Comme pour les locaux du 11e étage, le bail du Centre Clark arrive à son terme en décembre. Allied n’a pas encore répondu à la demande de renouvellement.

L’immeuble de la rue saint-Viateur Est que des artistes sont sommés de quitter (Crédit photo : Charlotte Biron)

Prendre des mesures

Pour défendre les 30 % de superficie occupés par les artistes dans l’ancienne fabrique de textiles, Pi2, un organisme à but non lucratif rassemblant des artistes du secteur Saint-Viateur Est, a tenu une conférence de presse le 24 octobre dernier. Le regroupement veut l’aide des gouvernements pour préserver l’effervescence artistique dans le quartier convoité.
Les artistes souhaitent accélérer la mise en place de solutions pour pérenniser leur établissement dans le secteur. Sans poser d’actions concrètes encore, la ville de Montréal a promis son soutien à l’organisme Pi2.

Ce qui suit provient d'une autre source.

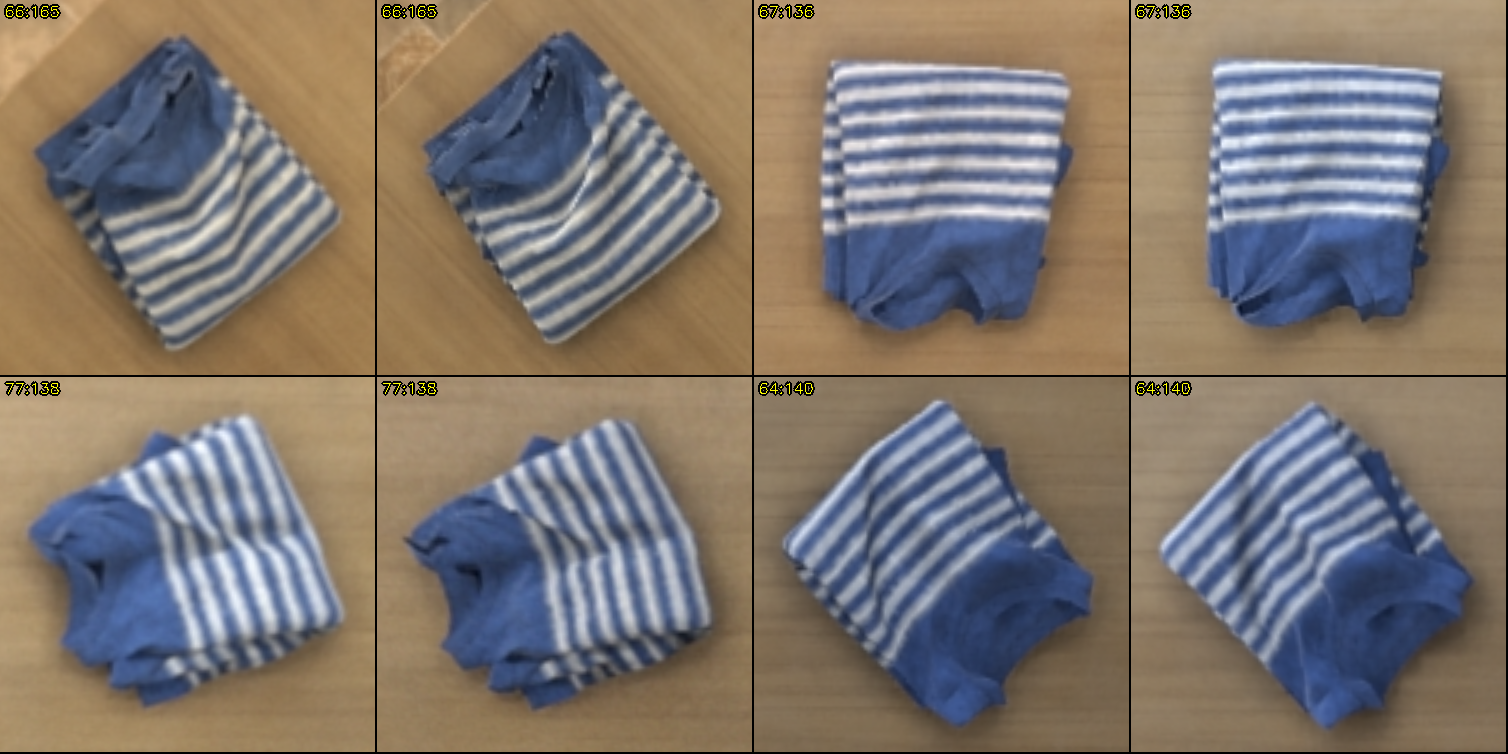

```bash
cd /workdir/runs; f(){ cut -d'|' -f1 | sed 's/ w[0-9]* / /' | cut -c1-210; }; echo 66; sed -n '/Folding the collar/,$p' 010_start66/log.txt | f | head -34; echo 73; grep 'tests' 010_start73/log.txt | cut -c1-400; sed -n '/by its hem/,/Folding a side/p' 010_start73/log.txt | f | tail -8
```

Tous s’entendent pour dire qu’ils voudraient le soutien d’Allied. Pi2 oeuvre toutefois pour qu’à long terme, les ateliers loués par les créateurs soient protégés légalement. La sécurisation des zones de travail pourrait assurer la survie de cet univers fertile du Mile-End. «Les baux ne sont régis par quoi que ce soit. C’est un contrat d’affaires. Le bail des artistes du 11e étage n’a pas été renouvelé, ils partent, c’est tout, expose l’artiste peintre et membre du conseil d’administration de Pi2, Isabelle Anguita. Comme solution, on pourrait limiter l’augmentation des loyers dans certaines zones qui seraient réservées à la production artistique.» Les artistes sont unanimes : les conséquences à court terme sur les évincés sont catastrophiques, et risquent, à long terme, de scalper la vie artistique du Mile-End, âme du quartier.
Isabelle Anguita croit que le travail collectif portera fruit. «Tout a commencé parce que je me suis dit que je ne voulais pas faire de l’art toute seule dans mon coin», rappelle-t-elle.

Au-delà de cette limite votre bail n’est plus valable

Périphéria, les Rencontres internationales du documentaire à Montréal (RIDM) et Cinema Politica forment un trio de colocataires au 11e étage du 5455, rue de Gaspé, dans le secteur artistique Saint-Viateur Est.
L’arrivée du nouveau propriétaire, Allied Properties, force les trois groupes de créateurs du cinéma à déménager.
Le nouveau propriétaire leur avait pourtant promis qu’ils n’auraient pas à quitter leurs locaux. L’année dernière, les RIDM et Périphéria ont même investi 10000 $ dans l’aménagement de leurs bureaux de travail au 5455, de Gaspé. Le revirement d’Allied les prend de court, et la somme investie en rénovations est irrécupérable. « C’est énorme pour nous», lance Hany Ouichou, producteur pour Périphéria.
Le 11e étage comptait évidemment plus de trois locataires. « Les autres artistes du 11e étage ont déjà quitté. On partira probablement dans peu de temps, on ne sait pas où, poursuit-il. On voudrait au moins essayer d’avoir des indemnités, mais je reste sceptique», conclu Hany Ouichou.

Centre Clark

Dans l’écosystème unique de Saint-Viateur Est, le Centre Clark agit comme liant, comme un véritable pôle de création qui nourrit le partage de compétences. «Pour le travail du bois, Clark met à la disposition des artistes tout un équipement, et sa galerie leur permet d’exposer. On profite aussi d’autres types d’équipement. Pour la gravure et l’imprimerie, il y a les presses de Circulaire et, pour le textile, Diagonale. Le fait de se regrouper permet de partager des compétences, des idées et des ressources, autant pour les gens du quartier que pour les créateurs», explique Isabelle Anguita, artiste peintre et membre du Conseil d’administration de Pi2.